Eventually made it along to see the much acclaimed touring production of Chitty Chitty Bang Bang when it arrived at the Kings Theatre in Glasgow.

Originally adapted for the stage by Adrian Noble almost a decade ago, it consistently tops friends and colleagues' lists of must see stage shows.

Noble has done a fine job of honing down both the Ian Fleming story and the Roald Dahl script into a much less flabby affair than the film - although at two hours and 20 minutes, it's still a bit of a marathon.

It seems as if everyone who's anyone has had a part to play in the production since it was first staged in 2002. From Michael Ball and Jason Donovan as Caractacus Potts to Wayne Sleep, Alvin Stardust and Richard O'Brien - who was surely made for the role of the Childcatcher (although no-one has quite topped the sinister movements of ballet dancer Robert Helpmann in the original film).

Our show is an unstarry event - and no bad thing for it. Just Barbara Rafferty hamming it for the home crowd and everyone else slick and polished after weeks on tour together. And the star, after all, is the car, and it doesn't disappoint.

There's a collective gasp when it first appears amid a burst of stage fireworks, and again when it takes to the skies.

Soap stars

One night later, and the other end of the theatrical spectrum for a piece of theatre so small, so intimate and so up to the minute, you can perform it standing up in a pub. Westenders, the new live theatre soap is, like most soaps, set in a pub but the difference is that this show is also performed IN the pub.

Creator Ann Marie Di Mambro was inspired by the venue's lunchtime theatre programme - A Play And A Pie And A Pint - to which she contributed. She decided if audiences could turn out every week for a play, they could do the same for a soap.

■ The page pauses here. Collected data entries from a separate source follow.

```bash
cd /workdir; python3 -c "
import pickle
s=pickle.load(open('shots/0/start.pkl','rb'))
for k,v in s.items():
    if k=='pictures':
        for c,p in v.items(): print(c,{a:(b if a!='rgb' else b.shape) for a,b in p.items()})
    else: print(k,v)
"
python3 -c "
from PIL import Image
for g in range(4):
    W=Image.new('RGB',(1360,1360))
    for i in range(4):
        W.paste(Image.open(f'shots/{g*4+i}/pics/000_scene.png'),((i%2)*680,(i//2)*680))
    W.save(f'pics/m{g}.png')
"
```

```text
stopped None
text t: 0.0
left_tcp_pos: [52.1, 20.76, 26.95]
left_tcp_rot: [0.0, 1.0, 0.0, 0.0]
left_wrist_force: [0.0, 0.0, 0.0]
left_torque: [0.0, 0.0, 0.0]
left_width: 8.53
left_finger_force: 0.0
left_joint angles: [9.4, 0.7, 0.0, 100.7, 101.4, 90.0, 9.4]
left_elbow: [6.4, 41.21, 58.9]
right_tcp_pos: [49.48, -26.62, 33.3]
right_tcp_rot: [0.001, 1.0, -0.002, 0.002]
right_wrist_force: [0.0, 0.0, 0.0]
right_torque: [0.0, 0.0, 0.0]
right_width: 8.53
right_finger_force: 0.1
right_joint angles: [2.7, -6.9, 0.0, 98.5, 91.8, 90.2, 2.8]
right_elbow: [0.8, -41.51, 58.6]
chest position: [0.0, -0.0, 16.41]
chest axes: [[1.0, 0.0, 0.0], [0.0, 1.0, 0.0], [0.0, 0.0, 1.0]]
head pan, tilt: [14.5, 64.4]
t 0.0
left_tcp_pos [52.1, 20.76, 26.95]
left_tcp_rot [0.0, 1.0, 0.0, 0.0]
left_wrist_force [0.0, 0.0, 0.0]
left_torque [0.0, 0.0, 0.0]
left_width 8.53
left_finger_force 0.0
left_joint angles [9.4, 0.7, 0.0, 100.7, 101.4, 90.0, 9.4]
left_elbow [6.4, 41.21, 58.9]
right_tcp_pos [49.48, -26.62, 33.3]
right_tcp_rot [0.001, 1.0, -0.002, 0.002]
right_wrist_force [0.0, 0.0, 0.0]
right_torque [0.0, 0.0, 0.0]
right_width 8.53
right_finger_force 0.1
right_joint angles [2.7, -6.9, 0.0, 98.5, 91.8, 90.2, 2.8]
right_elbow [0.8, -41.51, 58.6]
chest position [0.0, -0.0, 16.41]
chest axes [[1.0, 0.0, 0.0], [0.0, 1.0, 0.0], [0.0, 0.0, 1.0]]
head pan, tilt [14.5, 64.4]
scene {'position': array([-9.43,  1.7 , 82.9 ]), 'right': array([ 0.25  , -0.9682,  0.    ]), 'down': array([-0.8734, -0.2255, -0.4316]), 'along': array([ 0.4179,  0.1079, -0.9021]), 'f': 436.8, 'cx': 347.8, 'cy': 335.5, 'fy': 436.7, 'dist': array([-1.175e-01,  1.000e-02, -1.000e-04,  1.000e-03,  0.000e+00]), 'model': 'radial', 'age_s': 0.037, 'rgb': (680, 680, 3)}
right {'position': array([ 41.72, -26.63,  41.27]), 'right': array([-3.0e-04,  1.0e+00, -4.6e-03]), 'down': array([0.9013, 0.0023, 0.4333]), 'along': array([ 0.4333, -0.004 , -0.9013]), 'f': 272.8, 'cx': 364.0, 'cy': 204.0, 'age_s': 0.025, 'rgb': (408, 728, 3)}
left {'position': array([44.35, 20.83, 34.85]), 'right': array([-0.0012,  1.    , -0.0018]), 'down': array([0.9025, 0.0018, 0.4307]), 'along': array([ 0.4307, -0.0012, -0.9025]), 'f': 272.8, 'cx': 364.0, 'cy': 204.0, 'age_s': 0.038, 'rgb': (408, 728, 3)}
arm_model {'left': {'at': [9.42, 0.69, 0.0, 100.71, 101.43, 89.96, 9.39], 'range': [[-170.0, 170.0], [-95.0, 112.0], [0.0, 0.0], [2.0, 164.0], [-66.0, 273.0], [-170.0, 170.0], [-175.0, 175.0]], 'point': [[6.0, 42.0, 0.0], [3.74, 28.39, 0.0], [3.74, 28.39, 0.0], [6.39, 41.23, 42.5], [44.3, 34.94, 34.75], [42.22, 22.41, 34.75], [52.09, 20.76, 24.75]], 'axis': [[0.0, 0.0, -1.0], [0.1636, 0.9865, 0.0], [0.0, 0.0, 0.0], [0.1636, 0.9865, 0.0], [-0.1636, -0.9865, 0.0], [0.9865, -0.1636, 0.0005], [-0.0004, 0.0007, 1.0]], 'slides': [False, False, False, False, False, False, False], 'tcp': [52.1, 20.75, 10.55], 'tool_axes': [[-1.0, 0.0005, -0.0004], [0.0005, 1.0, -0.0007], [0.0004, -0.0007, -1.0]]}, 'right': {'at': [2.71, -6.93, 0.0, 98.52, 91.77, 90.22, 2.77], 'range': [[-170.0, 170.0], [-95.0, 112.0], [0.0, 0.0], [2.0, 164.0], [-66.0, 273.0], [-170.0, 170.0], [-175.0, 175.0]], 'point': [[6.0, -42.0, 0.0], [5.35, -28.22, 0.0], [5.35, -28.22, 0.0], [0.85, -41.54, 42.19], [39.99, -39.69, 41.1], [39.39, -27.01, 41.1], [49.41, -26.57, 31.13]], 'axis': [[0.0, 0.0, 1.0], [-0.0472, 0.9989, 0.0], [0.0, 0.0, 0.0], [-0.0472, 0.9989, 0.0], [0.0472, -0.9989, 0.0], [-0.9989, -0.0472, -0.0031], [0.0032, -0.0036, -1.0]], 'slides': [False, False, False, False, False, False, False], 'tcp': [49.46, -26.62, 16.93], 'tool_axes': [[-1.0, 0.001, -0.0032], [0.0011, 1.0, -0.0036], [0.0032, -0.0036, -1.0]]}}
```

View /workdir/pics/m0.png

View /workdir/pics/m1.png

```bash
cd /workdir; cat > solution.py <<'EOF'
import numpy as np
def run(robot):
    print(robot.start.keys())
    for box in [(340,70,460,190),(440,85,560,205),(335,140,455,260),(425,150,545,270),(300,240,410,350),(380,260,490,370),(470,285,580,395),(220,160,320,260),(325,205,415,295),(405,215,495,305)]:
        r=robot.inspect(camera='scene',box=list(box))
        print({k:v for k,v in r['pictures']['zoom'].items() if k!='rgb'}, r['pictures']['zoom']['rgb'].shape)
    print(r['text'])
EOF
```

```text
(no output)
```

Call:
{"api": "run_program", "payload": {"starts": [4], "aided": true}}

She's persuaded several of her fellow writers from River City to help, and pulled together a cast of actors - including Andy Gray, Jonathan Watson, Juliet Cadzow, Greg Hemphill and Julie Wilson Nimmo - who've all agreed to take part for next to nothing.

Set in the fictional pub The Pig and the Poke, it follows bar-owner Ruby, aspiring writer husband Rabbie, Ruby's sister Pearl, mum Beryl and others. The pub - like Oran Mor - has a kindly approach to writers and there's even a cameo for writer Alasdair Gray in episode one when he orders a whisky before launching his own book upstairs.

It was standing room only for last night's opener - and despite problems with the sound which meant many people at the back of the pub couldn't hear the show - it looks like it's hooked people in for a few more episodes.

And while there was no obvious cliffhanger at the end of last night's episode, Ms Di Mambro promises a mighty cliffhanger for episode eight (on 10 December). Enough she hopes to persuade someone somewhere to commission a second series.